Слова эти, как громовый удар, поразили Трифона. Он упал, рыдая в голос, как женщина над гробом любимого детища. Долго лежал он и не мог слова вымолвить. Тоска душевная отзывалась во всем: в громких рыданиях, тяжело приподнимавших его старое тело, в глухих вздохах, в бессилье встать с полу. Невольно прошибла слеза и Одоньева. Душа его была умягчена совершенно, не оставалось в ней и тени гнева; напротив, она смущена была трепетным чувством сострадания к несчастному старику.
Он приподнял его. Старик стоял, шатаясь как пьяный, с смертной бледностью на лице, с помертвелым взором, с полураскрытым ртом.
— Полно, Трифон, — промолвил Одоньев тихим голосом. — Да простит тебя господь, да простит тебе все грехи твои… А я прощаю тебя!.. Не бойся, ничего тебе не сделаю, — бог тебе судья: ступай домой, не бойся!.. Ведь ты не станешь больше воровать? Не станешь, скажи мне?.. Трифон! к клятвам не приневоливаю тебя, скажи только просто — не станешь воровать?..
Старик приподнял качавшуюся голову, взглянул на образа, перекрестился дрожащей рукою и прошептал: — Не стану…
— Верю!.. Ничего мне больше не надо. Да укрепит тебя бог великой милостью своею!.. Ступай домой!.. Молись!.. Милость божья велика!..
И Трифон вышел нетвердыми шагами. Опустив голову, тихо плача и тяжко вздыхая, побрел он домой…
Этим решением Ивана Данилыча очень недовольны остались мужички пересветовские. Они надеялись было, что барин по крайней мере подвергнет Трифона тяжелому телесному наказанию.
— Вот уж рассудил! — говорили они, — смотри, малый, вот таперича-то начнет Тришка разбойничать!..
А что если бы соседние помещики узнали о таком решении «их брата-дворянина» Одоньева? Думаю, они еще более убедились бы в том, что «он вредный пример подает».
XII
Но Трифон Афанасьев после разговора своего с барином не только перестал воровать и прекратил всякие сношения с ворами, но и как будто совсем переродился.
Странным и неестественным, может быть, найдут многие это внезапное восстание глубоко павшего человека: но это действительно так было. Не возьмусь объяснять такое явление: укажу только на одно обстоятельство, которое, кажется мне, может навести на лучшее объяснение. Много раз случалось мне быть свидетелем удивительного действия самых немудрых лекарств на неиспорченную натуру больных простолюдинов; много раз также видал я у них быстрые и полные переходы от одного чувства к другому, от одной мысли к другой: вообще их радости и горе, их смех и печаль, их добрые и злые деяния — просты и несложны.
Итак, Трифон честно сдержал данное слово, — милость божия помогла ему в этом. Но в то же время одряхлел он чрезвычайно, и, вглядевшись в него попристальнее, нельзя было не заметить, что скоро он должен будет предстать пред последний, праведный суд.

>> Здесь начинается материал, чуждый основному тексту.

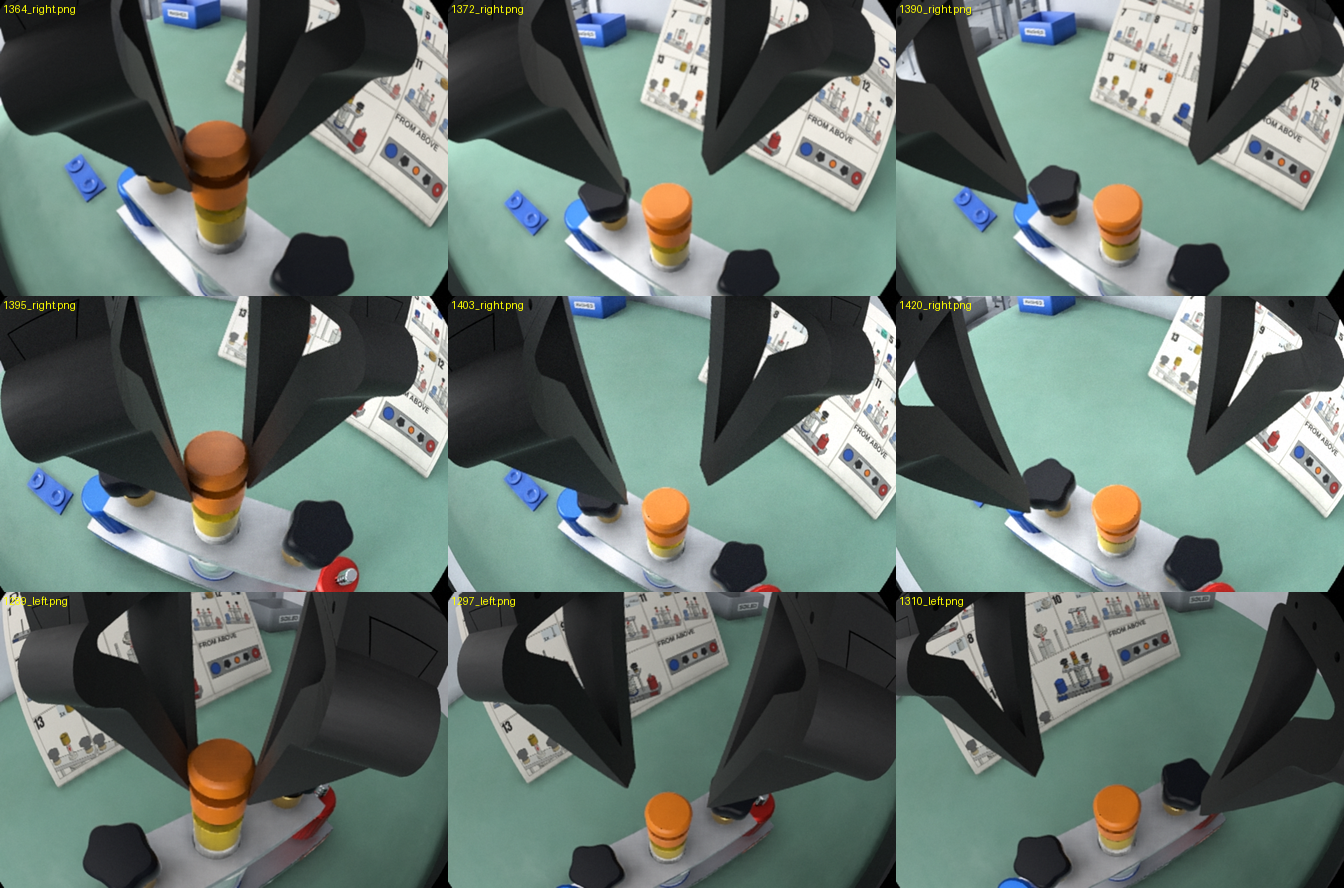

Теперь, с семьей своей да с своей немощью, Трифон перебивался кое-как изо дня в день и тяжко маялся: иной раз не на что было соли купить, иной раз приходилось хоть кошель надеть да пойти по миру; но Трифон все сносил терпеливо, ни на что не жаловался, никого не просил о помощи. А положение его было истинно трудное, тем более что народная ненависть стала преследовать его постоянно и жестоко.